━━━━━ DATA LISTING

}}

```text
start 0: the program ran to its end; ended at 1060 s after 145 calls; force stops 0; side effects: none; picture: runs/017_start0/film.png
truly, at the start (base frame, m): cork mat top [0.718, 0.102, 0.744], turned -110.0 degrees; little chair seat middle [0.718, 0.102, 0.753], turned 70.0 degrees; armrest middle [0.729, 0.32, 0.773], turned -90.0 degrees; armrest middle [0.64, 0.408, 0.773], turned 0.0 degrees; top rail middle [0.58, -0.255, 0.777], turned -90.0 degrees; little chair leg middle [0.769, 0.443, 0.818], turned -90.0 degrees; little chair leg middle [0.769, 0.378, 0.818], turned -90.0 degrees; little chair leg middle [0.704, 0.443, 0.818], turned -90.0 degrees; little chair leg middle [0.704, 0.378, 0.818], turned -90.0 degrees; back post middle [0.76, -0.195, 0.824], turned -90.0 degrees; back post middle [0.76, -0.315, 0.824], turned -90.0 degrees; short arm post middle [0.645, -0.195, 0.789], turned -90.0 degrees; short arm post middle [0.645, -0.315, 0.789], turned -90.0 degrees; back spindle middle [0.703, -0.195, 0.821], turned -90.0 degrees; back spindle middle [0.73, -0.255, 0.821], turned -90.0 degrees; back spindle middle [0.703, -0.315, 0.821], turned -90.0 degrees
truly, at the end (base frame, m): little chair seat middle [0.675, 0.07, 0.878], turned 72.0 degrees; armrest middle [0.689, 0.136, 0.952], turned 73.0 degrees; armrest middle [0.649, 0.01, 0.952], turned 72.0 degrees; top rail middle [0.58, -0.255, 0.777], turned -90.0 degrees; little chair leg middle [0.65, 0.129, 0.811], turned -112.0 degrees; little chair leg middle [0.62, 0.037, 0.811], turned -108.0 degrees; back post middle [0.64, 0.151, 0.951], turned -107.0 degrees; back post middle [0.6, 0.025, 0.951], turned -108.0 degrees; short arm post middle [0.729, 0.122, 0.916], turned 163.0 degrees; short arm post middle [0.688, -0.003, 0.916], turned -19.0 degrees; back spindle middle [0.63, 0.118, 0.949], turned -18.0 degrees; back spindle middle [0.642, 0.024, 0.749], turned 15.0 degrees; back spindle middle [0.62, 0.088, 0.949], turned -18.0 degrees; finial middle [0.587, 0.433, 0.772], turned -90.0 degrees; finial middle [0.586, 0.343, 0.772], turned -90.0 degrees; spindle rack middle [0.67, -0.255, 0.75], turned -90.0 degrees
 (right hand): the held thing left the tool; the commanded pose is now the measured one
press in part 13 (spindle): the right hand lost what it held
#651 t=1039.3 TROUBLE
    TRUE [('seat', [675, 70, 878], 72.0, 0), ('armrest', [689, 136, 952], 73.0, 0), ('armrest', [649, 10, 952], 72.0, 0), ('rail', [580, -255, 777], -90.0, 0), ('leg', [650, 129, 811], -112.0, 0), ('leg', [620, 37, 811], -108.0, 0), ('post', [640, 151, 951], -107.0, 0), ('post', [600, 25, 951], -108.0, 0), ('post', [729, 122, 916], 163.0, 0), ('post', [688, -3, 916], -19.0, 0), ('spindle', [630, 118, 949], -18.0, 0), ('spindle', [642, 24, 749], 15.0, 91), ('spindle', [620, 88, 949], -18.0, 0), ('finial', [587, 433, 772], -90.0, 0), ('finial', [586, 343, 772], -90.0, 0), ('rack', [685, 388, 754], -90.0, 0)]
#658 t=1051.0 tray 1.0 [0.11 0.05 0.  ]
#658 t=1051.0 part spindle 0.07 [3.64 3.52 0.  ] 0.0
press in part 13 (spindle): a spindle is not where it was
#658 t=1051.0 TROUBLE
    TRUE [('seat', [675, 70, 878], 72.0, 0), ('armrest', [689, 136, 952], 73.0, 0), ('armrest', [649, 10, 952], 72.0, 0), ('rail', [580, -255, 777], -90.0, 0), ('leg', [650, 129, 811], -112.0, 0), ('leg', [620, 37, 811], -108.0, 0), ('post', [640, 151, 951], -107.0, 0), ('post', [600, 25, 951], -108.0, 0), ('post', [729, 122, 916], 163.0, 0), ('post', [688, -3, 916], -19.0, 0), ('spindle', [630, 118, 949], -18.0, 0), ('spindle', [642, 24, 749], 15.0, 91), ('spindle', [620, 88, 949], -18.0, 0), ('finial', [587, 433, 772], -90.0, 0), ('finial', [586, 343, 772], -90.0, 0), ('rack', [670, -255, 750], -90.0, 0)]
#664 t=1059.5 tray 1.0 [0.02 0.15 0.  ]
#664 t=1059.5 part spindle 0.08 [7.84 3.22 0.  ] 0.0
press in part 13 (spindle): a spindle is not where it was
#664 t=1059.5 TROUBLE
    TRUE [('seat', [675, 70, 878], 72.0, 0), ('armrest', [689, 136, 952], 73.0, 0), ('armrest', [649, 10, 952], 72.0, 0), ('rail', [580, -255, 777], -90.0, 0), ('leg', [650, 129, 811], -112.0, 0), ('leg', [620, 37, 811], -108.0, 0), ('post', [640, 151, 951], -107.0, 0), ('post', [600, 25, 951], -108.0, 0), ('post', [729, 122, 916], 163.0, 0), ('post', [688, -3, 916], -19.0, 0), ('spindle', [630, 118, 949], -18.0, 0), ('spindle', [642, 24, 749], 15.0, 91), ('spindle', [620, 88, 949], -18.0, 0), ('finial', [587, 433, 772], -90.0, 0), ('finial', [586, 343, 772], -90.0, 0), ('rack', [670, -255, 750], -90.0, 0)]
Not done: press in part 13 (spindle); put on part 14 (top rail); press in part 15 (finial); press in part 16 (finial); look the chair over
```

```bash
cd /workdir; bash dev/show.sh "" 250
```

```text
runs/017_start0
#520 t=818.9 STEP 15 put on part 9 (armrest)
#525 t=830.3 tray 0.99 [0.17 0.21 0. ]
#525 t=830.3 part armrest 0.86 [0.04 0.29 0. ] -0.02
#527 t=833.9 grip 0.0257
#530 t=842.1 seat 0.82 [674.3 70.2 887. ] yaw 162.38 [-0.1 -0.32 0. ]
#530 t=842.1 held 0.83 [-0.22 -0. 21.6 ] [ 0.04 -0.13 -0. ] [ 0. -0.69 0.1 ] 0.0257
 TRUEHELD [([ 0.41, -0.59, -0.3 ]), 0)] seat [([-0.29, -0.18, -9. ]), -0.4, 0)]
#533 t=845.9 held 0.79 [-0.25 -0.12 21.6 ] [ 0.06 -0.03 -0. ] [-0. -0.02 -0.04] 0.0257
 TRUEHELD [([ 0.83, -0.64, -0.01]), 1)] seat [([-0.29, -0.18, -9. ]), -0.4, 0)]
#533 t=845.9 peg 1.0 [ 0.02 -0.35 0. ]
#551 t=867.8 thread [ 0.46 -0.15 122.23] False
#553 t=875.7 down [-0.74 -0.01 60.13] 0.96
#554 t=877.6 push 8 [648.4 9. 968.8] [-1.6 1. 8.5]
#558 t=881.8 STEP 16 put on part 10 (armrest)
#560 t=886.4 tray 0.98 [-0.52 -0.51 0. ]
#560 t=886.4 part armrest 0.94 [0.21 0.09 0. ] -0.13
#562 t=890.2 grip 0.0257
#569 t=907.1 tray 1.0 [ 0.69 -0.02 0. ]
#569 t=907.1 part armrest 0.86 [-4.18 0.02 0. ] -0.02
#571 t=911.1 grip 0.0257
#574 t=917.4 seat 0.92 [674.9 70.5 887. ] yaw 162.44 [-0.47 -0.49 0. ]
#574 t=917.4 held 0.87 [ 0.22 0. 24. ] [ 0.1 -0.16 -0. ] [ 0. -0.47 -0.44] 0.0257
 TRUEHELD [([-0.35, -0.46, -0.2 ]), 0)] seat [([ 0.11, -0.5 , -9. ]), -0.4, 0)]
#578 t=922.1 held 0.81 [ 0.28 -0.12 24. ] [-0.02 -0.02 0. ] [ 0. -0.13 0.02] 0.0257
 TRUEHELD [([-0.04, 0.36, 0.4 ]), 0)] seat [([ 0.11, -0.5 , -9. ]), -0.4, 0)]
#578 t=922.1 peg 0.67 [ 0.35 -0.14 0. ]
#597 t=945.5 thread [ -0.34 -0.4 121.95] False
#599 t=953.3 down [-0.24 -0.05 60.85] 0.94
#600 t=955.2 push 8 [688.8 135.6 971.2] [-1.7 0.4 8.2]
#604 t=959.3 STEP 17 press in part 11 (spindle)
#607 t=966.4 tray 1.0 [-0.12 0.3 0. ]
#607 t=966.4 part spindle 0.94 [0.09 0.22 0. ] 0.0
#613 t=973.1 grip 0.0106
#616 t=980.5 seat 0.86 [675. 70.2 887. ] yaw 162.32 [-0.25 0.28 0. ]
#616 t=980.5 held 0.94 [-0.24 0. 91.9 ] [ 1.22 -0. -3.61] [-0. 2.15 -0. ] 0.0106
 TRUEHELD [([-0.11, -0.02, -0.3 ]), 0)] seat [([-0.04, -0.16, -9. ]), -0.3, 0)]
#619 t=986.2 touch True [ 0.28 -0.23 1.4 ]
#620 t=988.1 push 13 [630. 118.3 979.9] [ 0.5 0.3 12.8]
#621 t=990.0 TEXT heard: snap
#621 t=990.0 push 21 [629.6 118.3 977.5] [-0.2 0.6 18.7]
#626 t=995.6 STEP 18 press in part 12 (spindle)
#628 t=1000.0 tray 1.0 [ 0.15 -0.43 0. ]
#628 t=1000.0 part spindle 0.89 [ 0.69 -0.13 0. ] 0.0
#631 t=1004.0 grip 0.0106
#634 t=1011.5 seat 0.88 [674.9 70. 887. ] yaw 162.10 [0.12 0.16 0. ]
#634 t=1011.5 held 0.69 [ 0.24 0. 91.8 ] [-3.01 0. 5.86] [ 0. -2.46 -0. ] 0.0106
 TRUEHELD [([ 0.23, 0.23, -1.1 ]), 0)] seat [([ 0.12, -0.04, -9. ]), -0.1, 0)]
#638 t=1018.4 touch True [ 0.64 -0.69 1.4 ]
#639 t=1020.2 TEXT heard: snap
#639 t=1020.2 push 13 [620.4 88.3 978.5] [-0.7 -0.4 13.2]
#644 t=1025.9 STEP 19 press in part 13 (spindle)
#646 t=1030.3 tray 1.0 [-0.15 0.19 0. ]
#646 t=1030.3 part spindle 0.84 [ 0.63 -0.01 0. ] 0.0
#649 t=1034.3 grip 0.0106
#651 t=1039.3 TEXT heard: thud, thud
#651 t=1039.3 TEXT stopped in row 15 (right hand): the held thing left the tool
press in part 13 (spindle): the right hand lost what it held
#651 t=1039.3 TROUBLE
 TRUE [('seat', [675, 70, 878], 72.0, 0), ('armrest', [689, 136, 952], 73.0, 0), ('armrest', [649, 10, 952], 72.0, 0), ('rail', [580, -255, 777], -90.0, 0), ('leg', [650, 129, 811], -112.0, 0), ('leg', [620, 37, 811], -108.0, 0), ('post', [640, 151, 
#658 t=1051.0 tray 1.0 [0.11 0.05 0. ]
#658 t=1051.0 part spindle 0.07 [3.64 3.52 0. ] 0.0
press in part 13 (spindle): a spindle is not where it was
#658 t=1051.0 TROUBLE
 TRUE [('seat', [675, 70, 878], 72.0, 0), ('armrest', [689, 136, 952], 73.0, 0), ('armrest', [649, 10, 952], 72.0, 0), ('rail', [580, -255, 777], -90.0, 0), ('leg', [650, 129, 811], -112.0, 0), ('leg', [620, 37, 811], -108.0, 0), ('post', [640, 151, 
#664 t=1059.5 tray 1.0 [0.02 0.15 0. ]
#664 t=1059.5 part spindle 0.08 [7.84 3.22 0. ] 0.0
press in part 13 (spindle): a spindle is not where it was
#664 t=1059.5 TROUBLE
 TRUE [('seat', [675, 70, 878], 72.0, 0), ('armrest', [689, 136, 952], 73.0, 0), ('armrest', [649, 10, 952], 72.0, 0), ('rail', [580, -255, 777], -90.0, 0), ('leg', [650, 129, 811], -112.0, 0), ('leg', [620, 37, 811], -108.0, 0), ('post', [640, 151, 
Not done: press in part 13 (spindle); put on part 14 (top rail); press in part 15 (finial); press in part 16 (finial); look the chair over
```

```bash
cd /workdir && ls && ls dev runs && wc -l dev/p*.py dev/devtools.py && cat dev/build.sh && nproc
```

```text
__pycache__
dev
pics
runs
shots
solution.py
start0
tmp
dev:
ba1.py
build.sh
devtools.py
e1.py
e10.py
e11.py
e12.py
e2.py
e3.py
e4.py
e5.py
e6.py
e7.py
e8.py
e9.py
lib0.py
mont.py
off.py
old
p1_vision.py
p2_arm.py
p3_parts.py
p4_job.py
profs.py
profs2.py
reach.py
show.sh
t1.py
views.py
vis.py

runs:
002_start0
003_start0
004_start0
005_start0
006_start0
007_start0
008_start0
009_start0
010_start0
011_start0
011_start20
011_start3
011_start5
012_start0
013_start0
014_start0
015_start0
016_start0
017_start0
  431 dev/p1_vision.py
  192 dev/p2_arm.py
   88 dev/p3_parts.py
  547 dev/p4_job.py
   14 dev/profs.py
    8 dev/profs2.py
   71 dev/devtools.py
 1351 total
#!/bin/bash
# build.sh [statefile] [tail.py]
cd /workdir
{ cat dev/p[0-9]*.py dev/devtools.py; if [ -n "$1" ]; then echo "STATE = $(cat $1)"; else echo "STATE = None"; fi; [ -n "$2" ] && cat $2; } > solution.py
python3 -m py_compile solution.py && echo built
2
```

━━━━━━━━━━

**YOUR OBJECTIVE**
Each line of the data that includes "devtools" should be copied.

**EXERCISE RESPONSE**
cd /workdir && ls && ls dev runs && wc -l dev/p*.py dev/devtools.py && cat dev/build.sh && nproc
devtools.py
   71 dev/devtools.py
{ cat dev/p[0-9]*.py dev/devtools.py; if [ -n "$1" ]; then echo "STATE = $(cat $1)"; else echo "STATE = None"; fi; [ -n "$2" ] && cat $2; } > solution.py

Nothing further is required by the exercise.